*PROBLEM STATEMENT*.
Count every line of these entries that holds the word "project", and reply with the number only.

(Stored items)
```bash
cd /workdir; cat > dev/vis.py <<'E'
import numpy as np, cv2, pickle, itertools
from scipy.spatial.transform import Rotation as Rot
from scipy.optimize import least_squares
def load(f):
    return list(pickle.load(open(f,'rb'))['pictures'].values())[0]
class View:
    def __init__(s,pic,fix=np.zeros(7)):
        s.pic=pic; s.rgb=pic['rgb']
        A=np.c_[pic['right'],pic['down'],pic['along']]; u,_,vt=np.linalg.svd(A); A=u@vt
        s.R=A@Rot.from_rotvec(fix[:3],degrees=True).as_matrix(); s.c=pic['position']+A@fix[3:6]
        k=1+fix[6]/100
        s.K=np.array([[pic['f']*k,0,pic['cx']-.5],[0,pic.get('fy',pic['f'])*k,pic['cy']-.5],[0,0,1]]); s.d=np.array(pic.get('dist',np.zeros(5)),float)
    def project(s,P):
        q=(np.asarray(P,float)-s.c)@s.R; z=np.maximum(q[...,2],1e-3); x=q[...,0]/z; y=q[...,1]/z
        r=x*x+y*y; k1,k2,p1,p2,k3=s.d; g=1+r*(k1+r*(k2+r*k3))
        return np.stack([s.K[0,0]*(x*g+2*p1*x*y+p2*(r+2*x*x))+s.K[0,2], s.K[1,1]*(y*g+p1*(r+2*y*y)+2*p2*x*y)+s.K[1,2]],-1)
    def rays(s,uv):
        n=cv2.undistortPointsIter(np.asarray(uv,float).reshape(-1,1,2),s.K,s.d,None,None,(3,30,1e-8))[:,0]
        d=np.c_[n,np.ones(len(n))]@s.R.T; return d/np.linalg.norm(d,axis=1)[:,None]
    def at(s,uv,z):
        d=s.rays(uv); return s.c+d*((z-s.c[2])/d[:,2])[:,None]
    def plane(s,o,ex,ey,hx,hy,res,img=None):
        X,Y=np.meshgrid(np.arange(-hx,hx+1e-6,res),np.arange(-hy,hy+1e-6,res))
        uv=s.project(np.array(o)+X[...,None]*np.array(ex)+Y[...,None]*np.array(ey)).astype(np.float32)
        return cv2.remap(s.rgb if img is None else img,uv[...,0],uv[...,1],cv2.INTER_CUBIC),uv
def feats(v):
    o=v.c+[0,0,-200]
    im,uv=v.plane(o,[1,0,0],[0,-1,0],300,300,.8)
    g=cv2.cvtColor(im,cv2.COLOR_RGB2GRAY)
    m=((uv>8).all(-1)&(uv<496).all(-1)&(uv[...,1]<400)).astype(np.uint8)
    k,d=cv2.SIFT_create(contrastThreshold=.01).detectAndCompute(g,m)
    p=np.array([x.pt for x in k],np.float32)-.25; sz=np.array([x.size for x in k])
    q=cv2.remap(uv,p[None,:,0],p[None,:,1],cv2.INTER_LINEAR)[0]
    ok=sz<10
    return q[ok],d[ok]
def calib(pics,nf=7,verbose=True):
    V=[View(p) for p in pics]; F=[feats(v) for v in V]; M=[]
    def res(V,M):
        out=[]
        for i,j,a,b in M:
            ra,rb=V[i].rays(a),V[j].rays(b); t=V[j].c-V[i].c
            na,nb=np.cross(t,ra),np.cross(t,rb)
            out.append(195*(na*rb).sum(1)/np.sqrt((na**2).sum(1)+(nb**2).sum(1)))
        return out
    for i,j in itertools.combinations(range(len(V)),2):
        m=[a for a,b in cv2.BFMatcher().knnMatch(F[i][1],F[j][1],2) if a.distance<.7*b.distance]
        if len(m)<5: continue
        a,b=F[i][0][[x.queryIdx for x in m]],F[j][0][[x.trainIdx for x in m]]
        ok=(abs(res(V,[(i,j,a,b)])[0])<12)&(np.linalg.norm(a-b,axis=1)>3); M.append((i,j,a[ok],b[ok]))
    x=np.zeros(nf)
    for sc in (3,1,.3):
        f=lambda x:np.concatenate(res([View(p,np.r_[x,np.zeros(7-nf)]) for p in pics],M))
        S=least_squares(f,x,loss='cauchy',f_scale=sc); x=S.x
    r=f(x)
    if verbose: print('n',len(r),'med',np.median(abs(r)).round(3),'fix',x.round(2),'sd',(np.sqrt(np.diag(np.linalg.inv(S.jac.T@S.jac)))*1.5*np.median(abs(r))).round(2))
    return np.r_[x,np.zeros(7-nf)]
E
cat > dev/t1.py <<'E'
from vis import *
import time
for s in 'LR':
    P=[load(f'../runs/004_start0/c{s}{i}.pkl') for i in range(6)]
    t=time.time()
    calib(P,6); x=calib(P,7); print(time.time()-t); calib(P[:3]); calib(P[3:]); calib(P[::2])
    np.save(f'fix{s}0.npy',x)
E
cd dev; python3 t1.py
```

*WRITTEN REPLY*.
2